Но никого не надо было торопить. Женщин гнал вперёд страх, мужчин – тревога.
Наконец ворота крепости  с лязгом захлопнулись за нами.
……………………………………………………………….
……………………………………………………………….
……………………………………………………………….
………………………………………………………………
. . . . . . . . . .
. . . . . . . . . .
Ты решила, что я хвастун? Но мужчина и должен хвастаться своими подвигами перед Прекрасной Дамой, иначе на кой бы чёрт он их совершал? Все подвиги мира совершены ради прекрасных глаз, даже если герой и не сознавал этого.
Ну, хорошо, ну вырвала ты моё сердце, ну бросила на снег, дальше что? Неужели тебе действительно это надо? И потом насчёт моего прошлого. Я никогда никому не хвастался, не рассказывал. Ты рассказала мне о себе, и чтобы утишить твою боль, я рассказал то, что не говорил никому. Сам не знаю, как это получилось. Теперь меня это мучает. Видишь ли, я никому не говорил, но наверно хотел, не осознавая этого, выговориться, и теперь с тобой я, то и дело, сбиваюсь на эту волну. Но помоги мне, пожалуйста, это быстро пройдёт.
. . . . . . . . . .
. . . . . . . . . .
Как я могу сказать, что мечтаю быть с тобой рядом всю жизнь, отдать всё, что имею и буду иметь? Я понимаю, что не нужен тебе, и мои смешные жалкие дары не нужны тебе. Но как я могу не сказать тебе этих слов, если они переполняют моё сердце, и если я их не произнесу, они разорвут его? Как я могу просить провести рядом со мной всю жизнь, когда я не смею просить у тебя ничего, а хочу только отдать тебе всё, когда твоя простая фотография стала бы святой иконой, на которую я бы молился всю жизнь. Хотя до этого я иконы и в руках-то не держал.

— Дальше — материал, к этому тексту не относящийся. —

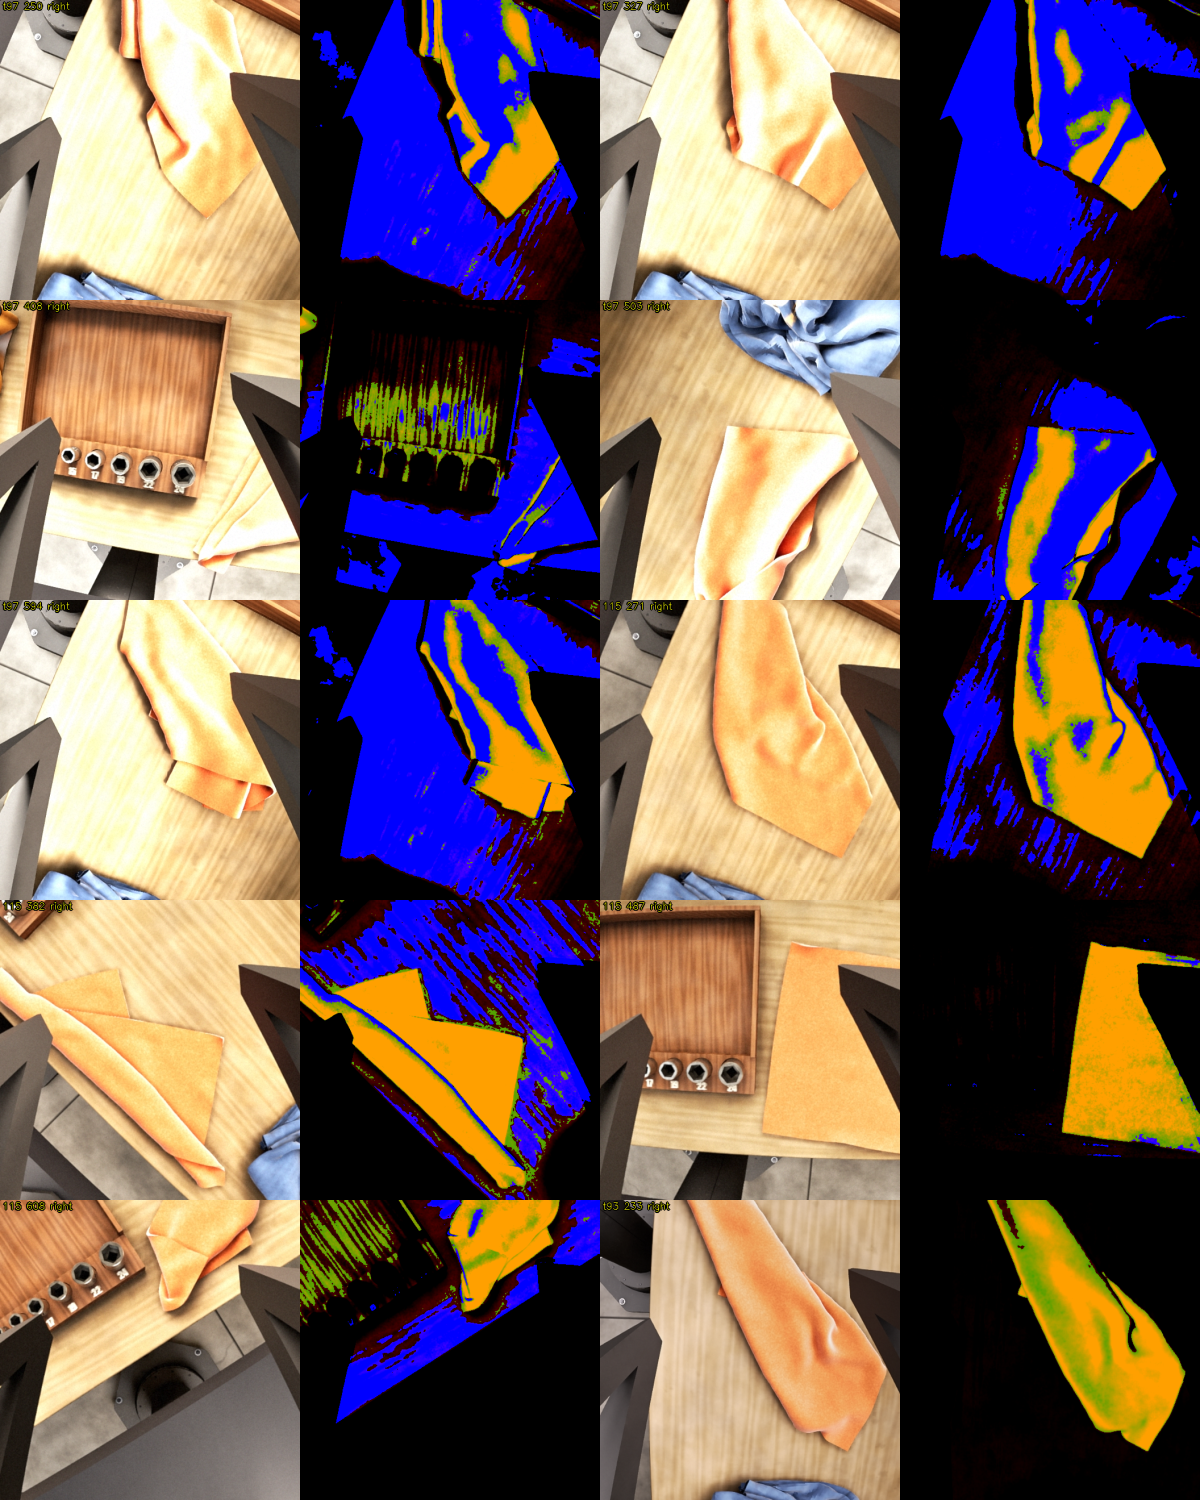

Я унижаюсь? Не думаю, но не исключаю. Унижаться от любви – это единственная достойная причина, не от страха, и не ради денег. Унижаться, любя, это достойно. Это не унижение, для этого должно существовать другое слово. Так поступая, мужчина не унижает себя, а возвышает Женщину. Мужчина бросается перед женщиной на колени, вместо того, чтобы громоздить её на шкаф. Он поступает так, чтобы возвысить её, а не для того, чтобы принизить себя. Пожалуй, так, все-таки, правильно. Единственно в этом случае достойно. Как если мать идёт на унижение, чтобы спасти детей. Во всяком случае, это то, что женщина должна прощать мужчине…
. . . . . . . . . .
. . . . . . . . . .
Я не знаю, в чём я провинился, я знаю, я конечно знаю, если ты так решила, но я не знаю в чём. Я тебя уверяю, это недоразумение, тебе не то чтобы что-то показалось, просто ты не так поняла меня, я не так выразился или не так поступил, но, не осознавая этого. Скажи мне, что произошло? Ведь мы попрощались, я проводил тебя, и ты обещала позвонить. Что произошло? Я правда не понимаю, поверь. Что мне сделать, чтобы ты поверила? Хочешь клятву на крови? Что мне делать? Незнание причины уничтожает меня. Всё, о чём я бы попросил Небо, это о возможности видеть тебя, говорить с тобою.
. . . . . . . . . .
. . . . . . . . . .
Она обещала позвонить, но свой номер не сообщила, следовательно – сомневалась в продолжении, хотя возможно хотела перепроверить. А возможно и нет. Может это просто приём, привычка, стиль, запрет родителей. Вряд ли  её отцу сильно нравилось, чтоб его кто-то отправлял ходить звать к телефону, хотя не исключено, что в подобных случаях он мог использовать самокат, или мог быть телефонный коммутатор. Ты ей не подошел. Она быстро все просчитала, приняла решение. В чужое прошлое она не поверила, потому что поверить не смогла, так как тогда никто не мог бы в это поверить.